幾人慢慢回到了少林寺,眾僧人奉上了茶,幾人喝了一會兒茶,智空大師道:“盟主,老衲聽說昨晚盟主與趙掌門等人去打探了彌勒教的據點,並且雙方動起了手來,是否可有此事?”楊聰聽了嘆道:“此事情說來話長啊。”楊聰於是便把自己與趙小豐去夏莊打探訊息、以及趙小豐等人襲擊夏敏等人之事詳細說了一遍,至於自己與夏敏之間的恩怨以及兩人在怡紅院相會之事卻略去不說。智空大師聽了嘆道:“趙掌門他們也太滷猛了,如此說來,我們是真的與彌勒教結上仇啦!”眾人均不說話,沉默了一會兒,智通大師突然道:“阿彌陀佛!是福是禍,也只能聽天由命了,是福不是禍,是禍躲不過,既然大錯已經鑄成,我們得設法召集眾人回來與他們講和才是,否則江湖中轉眼便有一場災難了。”

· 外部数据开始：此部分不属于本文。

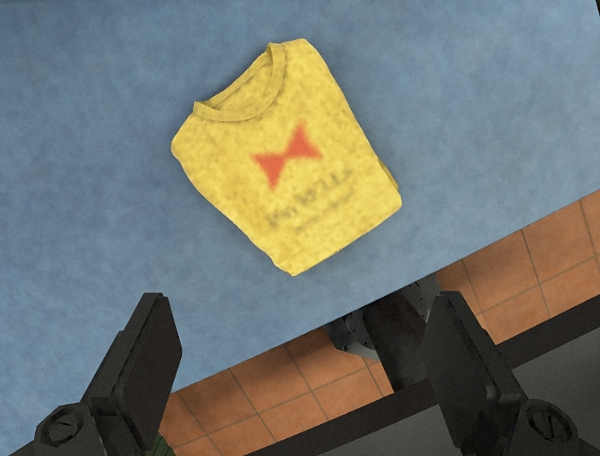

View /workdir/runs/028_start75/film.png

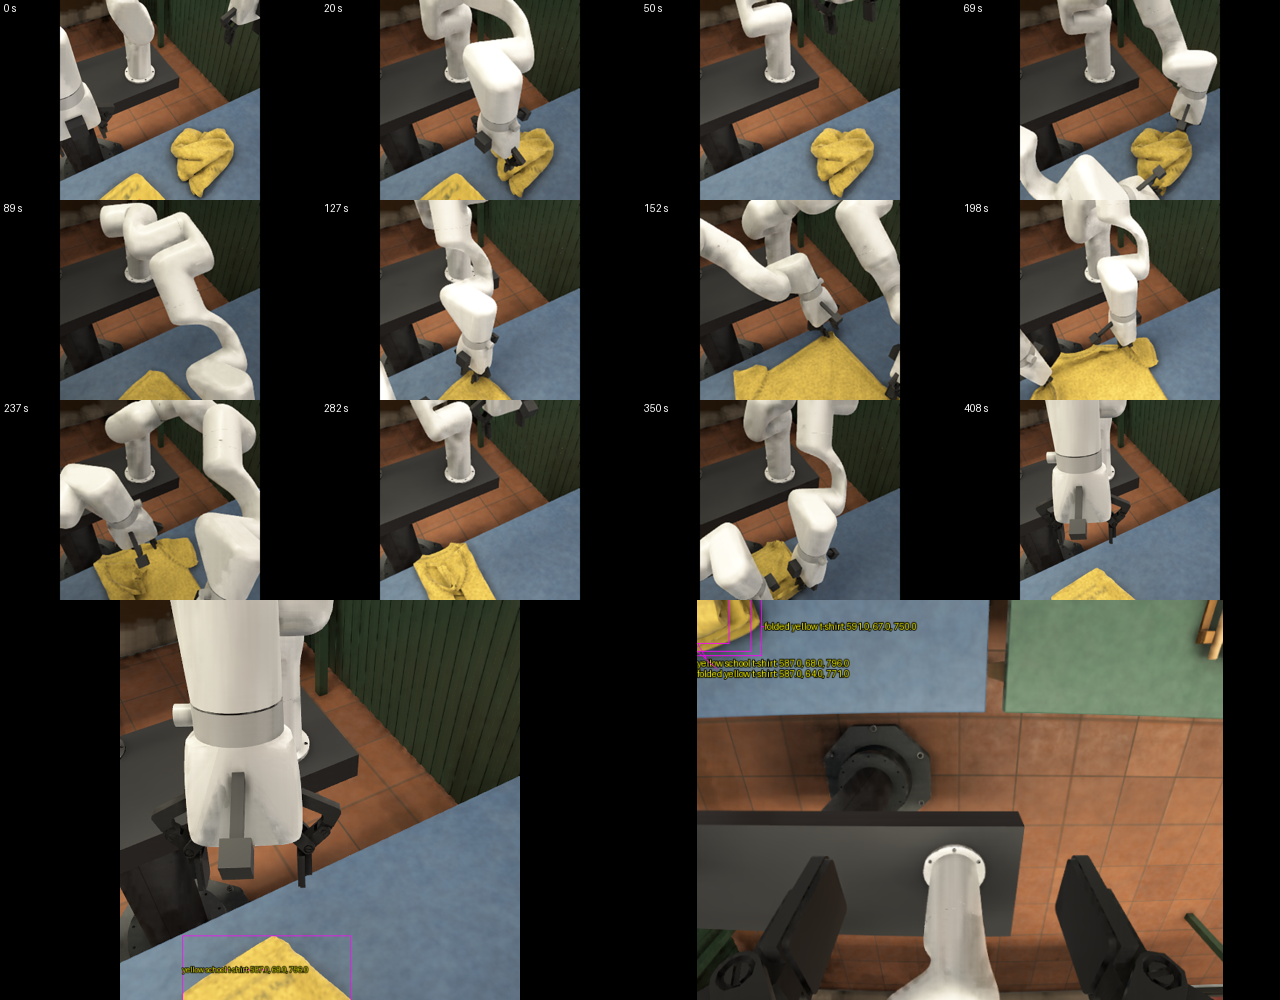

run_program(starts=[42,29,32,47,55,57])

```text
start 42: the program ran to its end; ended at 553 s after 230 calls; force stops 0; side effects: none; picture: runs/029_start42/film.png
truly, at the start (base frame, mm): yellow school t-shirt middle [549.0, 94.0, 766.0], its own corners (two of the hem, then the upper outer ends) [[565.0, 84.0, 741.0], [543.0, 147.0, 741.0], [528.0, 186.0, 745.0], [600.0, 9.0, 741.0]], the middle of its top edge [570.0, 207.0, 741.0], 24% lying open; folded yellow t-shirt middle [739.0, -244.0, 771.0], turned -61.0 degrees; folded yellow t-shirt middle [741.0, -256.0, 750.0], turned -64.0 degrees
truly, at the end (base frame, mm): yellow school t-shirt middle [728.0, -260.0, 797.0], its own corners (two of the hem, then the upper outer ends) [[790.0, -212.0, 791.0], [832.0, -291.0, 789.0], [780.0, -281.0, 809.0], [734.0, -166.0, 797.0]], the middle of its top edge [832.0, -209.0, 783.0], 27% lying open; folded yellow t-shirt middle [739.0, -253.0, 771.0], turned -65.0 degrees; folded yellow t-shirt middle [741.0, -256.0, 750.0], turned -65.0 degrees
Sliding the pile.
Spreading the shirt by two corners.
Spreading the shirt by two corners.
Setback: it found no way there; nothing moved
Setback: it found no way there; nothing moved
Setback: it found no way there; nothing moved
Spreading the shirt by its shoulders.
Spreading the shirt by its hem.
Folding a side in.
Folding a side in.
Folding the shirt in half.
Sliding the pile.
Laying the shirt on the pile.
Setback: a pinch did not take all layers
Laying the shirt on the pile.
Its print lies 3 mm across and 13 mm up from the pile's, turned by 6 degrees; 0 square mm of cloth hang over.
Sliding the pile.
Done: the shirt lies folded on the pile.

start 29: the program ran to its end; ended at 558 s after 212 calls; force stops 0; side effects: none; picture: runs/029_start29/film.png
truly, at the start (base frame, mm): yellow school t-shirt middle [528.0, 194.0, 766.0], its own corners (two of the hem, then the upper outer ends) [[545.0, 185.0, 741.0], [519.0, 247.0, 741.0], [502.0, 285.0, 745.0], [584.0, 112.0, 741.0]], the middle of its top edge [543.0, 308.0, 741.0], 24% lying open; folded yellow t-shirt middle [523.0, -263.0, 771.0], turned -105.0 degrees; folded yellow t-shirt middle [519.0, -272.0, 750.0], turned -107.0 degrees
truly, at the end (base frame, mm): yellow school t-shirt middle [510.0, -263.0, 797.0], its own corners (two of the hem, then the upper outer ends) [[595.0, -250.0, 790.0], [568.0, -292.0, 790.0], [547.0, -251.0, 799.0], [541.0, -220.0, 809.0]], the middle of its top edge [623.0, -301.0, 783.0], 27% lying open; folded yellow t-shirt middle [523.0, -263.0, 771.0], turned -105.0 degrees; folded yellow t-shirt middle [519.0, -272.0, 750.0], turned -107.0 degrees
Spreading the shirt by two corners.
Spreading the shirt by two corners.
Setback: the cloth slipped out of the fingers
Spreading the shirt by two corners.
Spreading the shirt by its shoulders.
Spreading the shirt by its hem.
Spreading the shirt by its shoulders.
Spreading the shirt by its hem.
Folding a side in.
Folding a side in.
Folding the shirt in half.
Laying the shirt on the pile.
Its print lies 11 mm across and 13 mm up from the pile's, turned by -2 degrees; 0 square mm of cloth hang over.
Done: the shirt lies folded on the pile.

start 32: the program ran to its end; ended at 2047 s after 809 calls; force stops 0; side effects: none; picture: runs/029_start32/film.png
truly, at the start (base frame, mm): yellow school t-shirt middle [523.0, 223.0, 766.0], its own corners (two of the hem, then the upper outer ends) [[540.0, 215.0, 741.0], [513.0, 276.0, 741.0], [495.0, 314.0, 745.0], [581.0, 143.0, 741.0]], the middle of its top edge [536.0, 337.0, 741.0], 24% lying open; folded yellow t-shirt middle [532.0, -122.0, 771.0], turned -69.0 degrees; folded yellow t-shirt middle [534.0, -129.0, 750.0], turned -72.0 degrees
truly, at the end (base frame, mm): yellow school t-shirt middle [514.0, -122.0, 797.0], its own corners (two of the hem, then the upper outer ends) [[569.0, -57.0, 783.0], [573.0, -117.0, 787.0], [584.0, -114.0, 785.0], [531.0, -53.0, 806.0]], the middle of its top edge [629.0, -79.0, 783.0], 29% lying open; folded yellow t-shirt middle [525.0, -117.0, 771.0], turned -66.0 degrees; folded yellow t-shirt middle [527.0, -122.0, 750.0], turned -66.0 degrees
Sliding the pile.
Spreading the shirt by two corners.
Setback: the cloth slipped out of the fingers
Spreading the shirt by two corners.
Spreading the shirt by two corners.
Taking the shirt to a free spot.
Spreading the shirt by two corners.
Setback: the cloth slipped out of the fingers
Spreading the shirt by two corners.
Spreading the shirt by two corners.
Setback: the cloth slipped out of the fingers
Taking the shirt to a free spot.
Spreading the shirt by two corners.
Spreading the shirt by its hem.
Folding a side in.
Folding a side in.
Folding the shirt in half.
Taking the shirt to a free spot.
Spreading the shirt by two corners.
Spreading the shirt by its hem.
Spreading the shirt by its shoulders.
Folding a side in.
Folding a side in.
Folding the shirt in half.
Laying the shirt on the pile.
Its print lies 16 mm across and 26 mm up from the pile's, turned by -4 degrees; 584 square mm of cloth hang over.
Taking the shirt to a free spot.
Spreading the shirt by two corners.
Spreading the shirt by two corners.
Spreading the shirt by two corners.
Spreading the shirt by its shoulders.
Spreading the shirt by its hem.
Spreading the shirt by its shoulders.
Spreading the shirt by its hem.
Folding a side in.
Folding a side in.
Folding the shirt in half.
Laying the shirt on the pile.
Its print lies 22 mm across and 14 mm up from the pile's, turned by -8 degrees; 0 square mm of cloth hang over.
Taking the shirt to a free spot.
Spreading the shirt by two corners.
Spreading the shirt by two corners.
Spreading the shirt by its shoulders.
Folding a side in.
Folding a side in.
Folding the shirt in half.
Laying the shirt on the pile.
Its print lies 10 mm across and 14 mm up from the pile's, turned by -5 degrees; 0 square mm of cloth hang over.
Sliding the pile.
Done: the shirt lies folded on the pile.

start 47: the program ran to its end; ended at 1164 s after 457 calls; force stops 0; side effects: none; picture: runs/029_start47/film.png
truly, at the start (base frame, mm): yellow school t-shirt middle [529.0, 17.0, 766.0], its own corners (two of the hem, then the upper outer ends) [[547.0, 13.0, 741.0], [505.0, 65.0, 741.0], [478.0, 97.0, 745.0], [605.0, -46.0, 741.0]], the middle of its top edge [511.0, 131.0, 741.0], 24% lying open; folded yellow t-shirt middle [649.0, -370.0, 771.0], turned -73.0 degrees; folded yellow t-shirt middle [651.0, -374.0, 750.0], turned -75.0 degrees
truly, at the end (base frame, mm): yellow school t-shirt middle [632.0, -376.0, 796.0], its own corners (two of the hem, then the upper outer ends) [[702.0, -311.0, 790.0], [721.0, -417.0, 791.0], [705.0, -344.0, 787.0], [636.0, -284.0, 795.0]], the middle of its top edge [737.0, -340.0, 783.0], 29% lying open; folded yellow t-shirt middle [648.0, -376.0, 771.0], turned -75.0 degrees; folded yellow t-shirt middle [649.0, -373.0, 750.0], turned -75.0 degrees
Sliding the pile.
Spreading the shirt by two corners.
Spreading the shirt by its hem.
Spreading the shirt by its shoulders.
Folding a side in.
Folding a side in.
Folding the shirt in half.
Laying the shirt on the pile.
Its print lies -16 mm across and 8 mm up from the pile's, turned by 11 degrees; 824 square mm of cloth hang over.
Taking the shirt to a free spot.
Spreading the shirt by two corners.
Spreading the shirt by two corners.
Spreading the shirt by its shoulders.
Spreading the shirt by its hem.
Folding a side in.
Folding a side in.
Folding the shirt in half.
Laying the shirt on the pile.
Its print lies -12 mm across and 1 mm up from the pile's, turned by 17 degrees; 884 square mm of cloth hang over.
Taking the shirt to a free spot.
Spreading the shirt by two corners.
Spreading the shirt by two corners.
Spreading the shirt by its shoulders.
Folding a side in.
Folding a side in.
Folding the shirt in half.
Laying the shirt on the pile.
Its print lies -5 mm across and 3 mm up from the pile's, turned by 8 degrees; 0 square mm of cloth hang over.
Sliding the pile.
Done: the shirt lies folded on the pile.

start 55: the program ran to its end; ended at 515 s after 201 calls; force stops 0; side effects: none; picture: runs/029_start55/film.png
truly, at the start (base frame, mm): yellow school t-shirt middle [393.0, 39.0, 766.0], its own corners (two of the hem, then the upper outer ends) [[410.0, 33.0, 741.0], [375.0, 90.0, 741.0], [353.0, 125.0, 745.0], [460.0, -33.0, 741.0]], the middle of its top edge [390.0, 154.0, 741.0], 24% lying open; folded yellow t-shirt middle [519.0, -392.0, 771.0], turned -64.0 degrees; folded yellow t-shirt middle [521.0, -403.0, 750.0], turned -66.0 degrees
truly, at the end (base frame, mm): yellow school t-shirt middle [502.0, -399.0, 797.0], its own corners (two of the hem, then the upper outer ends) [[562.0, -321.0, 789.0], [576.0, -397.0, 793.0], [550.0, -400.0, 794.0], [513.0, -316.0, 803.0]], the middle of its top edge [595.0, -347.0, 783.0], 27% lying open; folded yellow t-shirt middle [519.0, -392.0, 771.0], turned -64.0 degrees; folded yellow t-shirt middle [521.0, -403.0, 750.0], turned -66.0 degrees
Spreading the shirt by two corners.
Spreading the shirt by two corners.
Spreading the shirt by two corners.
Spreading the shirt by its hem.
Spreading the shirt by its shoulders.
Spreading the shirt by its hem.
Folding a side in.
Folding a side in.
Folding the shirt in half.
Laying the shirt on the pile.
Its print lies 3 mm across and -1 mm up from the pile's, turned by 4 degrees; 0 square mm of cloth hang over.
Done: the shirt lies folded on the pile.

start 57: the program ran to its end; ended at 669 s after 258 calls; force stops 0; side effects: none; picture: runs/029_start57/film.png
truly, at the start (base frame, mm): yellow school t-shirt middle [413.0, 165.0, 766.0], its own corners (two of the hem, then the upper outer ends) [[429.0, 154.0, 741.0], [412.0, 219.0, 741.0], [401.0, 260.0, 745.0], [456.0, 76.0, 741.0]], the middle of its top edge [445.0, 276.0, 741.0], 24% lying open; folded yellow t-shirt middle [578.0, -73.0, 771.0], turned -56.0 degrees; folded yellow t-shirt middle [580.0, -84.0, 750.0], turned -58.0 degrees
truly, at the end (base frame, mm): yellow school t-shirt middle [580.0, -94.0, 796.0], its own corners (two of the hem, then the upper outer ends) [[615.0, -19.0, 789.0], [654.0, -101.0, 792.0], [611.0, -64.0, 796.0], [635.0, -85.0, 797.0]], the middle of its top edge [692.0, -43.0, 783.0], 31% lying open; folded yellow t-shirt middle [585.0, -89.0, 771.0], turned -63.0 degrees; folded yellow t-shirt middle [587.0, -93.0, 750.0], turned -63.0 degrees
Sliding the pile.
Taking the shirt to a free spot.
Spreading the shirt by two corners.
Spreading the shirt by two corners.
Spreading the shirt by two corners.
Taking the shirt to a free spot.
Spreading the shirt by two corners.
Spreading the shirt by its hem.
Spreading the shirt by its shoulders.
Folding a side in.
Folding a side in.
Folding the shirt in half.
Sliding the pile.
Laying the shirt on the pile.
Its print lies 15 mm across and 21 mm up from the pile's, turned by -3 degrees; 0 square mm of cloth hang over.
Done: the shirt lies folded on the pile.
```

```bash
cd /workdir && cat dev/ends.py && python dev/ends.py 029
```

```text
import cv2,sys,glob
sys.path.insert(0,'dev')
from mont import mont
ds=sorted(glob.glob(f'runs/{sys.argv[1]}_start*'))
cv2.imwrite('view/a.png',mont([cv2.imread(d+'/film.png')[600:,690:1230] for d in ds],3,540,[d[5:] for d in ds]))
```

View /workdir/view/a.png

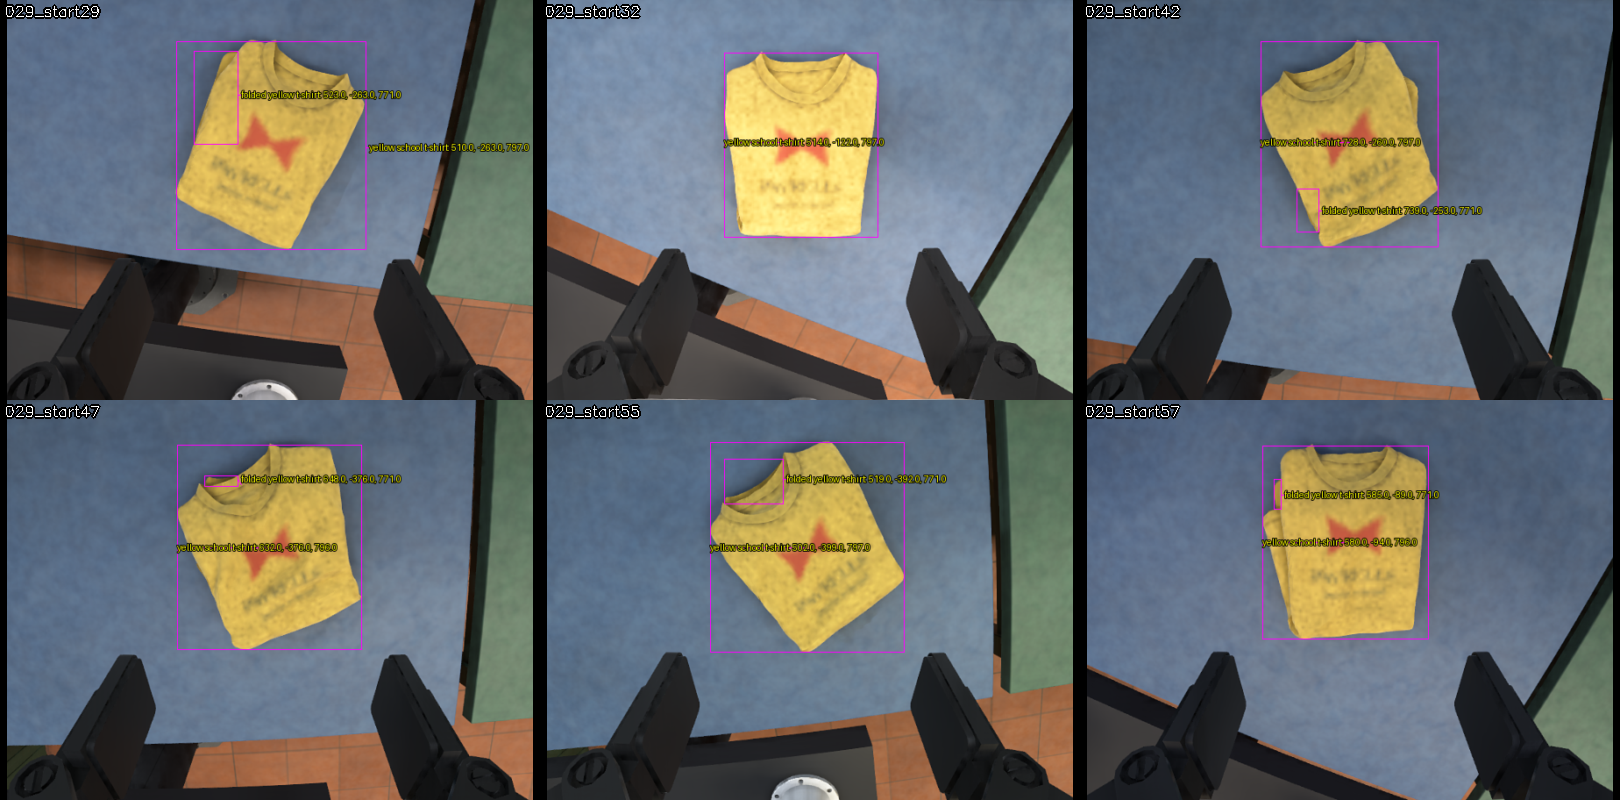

楊聰聽了嘆了道:“眼下各門派均是‘爹走娘嫁人——各人顧各人’,局勢形同一盤散沙,我看他們也不肯再來。”楊聰原本想與各派齊心協力,共同剷除彌勒教為江湖除害,也為自己報殺父之仇的,眼下見各派是貌合神離,各自為政,根本就不把自己放在眼裡,加上昨晚他發現那白蓮公主竟然是夏敏之後,早已是心恢意冷了。楊聰道:“晚輩今日前來打擾方丈大師,是想與各位大師辭行的,晚輩打算今日也下山了。”智空大師也略聽說了昨晚所發生的事情,知道楊聰是因為夏敏的緣故,他見楊聰的神情沮喪,也不好勉強,嘆道:“如果盟主出面與他們彌勒教商量,倒還有幾分和談的希望。”楊聰聽了,知道他的深意,但想到自己的父親和整個鏢局的鏢師死於他們彌勒教之手,怎麼能以此做條件與他們和談呢?而且他也不想再見到夏敏,免得尷尬和傷心,於是他便搖搖頭,三人回到廂房收拾了行禮,便與智空大師等人辭行,下了嵩山。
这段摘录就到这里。